KUALA LUMPUR: Amidst a weakened domestic property backdrop, ECO WORLD DEVELOPMENT GROUP Bhd has surprised the market with record-high net profit of RM203.42mil for the financial year ending Oct 31,2019 (FY19).
Likewise, its international arm Eco World International Bhd (EWI) returned to the black with a net profit of RM187mil, as compared to a net loss of RM11.23mil in FY18.
Eco World’s net profit for FY19, which grew 117.5% year-on-year (y-o-y), was achieved on the back of better sales, good site progress and a higher percentage of completion of the group’s ongoing projects.
Meanwhile, EWI recorded higher recognition of revenue and profit by its joint-venture projects in the United Kingdom, following completion and commencement of handover of open market sales units, as well as revenue and profit recognition of its built-to-rent (BtR) sales.
EcoWorld president and CEO Datuk Chang Khim Wah said the group is on track to achieve the RM6bil combined sales target for the financial years 2019 and 2020.
“The best is yet to come. Looking at this year’s results, this is probably our best ever, strongest results since we started. Both Eco World and EWI are targeting to declare dividends in 2020.
“Despite it being a challenging year, as far as Eco World is concerned, we are looking forward to the coming year with optimism and hope. The reception towards our marketing campaigns and designs has been good, and I am encouraged that 2020 will be an even better year for us, ” he said at a briefing.

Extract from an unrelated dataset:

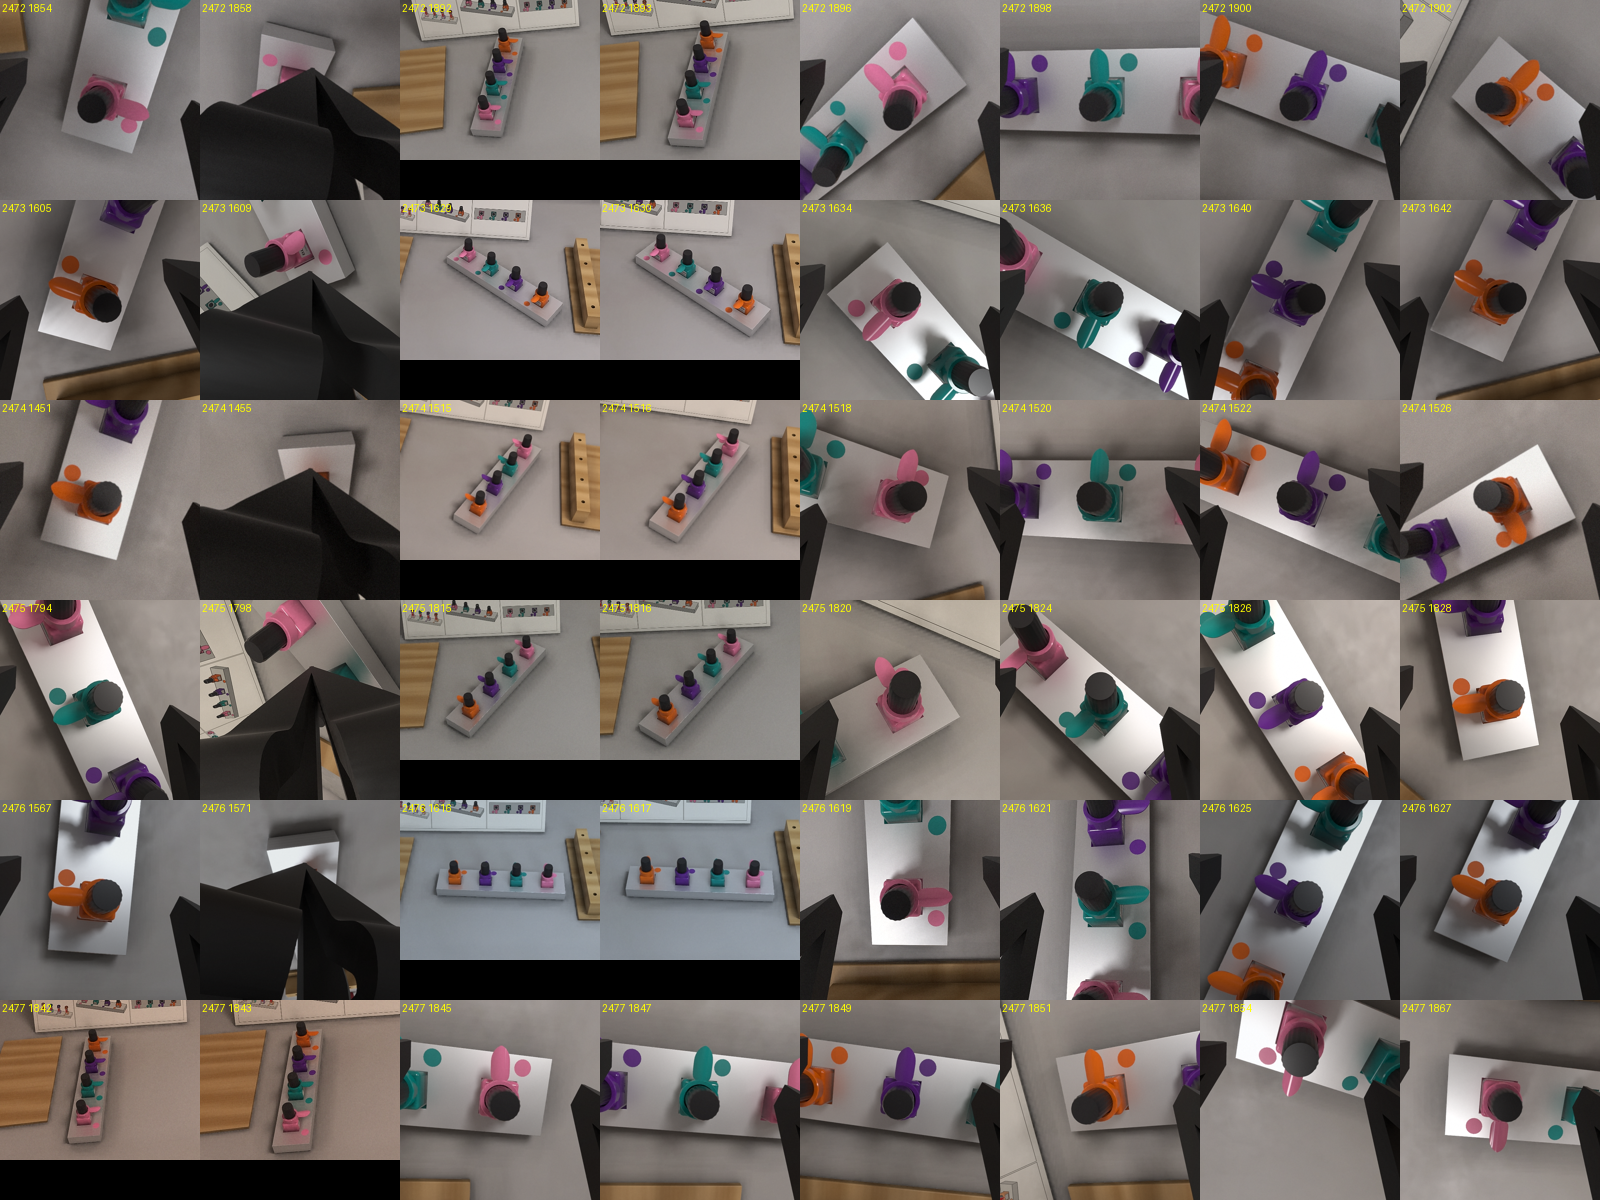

To date, Eco World has an unbilled earnings of RM5.16bil, which gives the group good earnings visibility for the next two to three years.
A total of 5,763 units was handed over in FY19, making it the largest number of completions and handover of properties sold by Eco World.
The total units handed over comprised 3,367 landed homes, 1,844 apartments and 429 commercial and 123 industrial units, which contributed to EcoWorld’s RM2.7bil sales in FY19.
Chang noted that sales momentum picked up noticeably in the last two months of FY19, with a monthly average of RM383mil sales recorded during the period, as compared to an average of RM284mil per month from March until August 2019, following the official launch of the home ownership campaign (HOC).
Despite the absence of HOC next year, Chang remains confident that Eco World is able to maintain its performance.
“The HOC is a good impetus by the government to spur the housing market. However, as a developer, you cannot expect to depend on the government forever.
“With the demographics and market that Eco World is in, where 60% of our buyers are Generation Y and Z, we are confident the market can sustain us, ” he said.
Eco World plans to introduce a new range of homes priced from RM300,000 to RM450,000 next year, to take advantage of the infrastructure and lifestyle amenities already in place at its various projects.
As for EWI, five projects in the UK have commenced handover, namely, London City Island, Embassy Gardens, Kensal Rise, Millbrook Park, and Aberfeldy Village, with keys to 1,141 residential units delivered to purchasers.
EWI recorded RM1.12bil sales in FY19.
While the sales rate of EWI’s higher-end products in London is still being affected by the ongoing Brexit-related uncertainties, the mid-market products developed with joint-venture partner Willmott Dixon are doing well.
According to EWI president and CEO Datuk Teow Leong Seng, EWI has seen a 67% increase in its open market sales in FY19.
He said house prices in London over the past few months have firmed up and volumes have increased significantly.
Over in Australia, house prices have also firmed up over the last three months, especially after the federal elections and as the market improved, he said.
“To date, the RM5bil unbilled effective sales will be translated to earnings for FY20 and FY21.
“We will also be completing a few big projects next year, namely, Wardian in the UK, coupled with West Village in Sydney and Yarra One in Melbourne, Australia.
“In line with EcoWorld, EWI is also maintaining its sales target of RM6bil for FY19 and FY20, ” said Teow.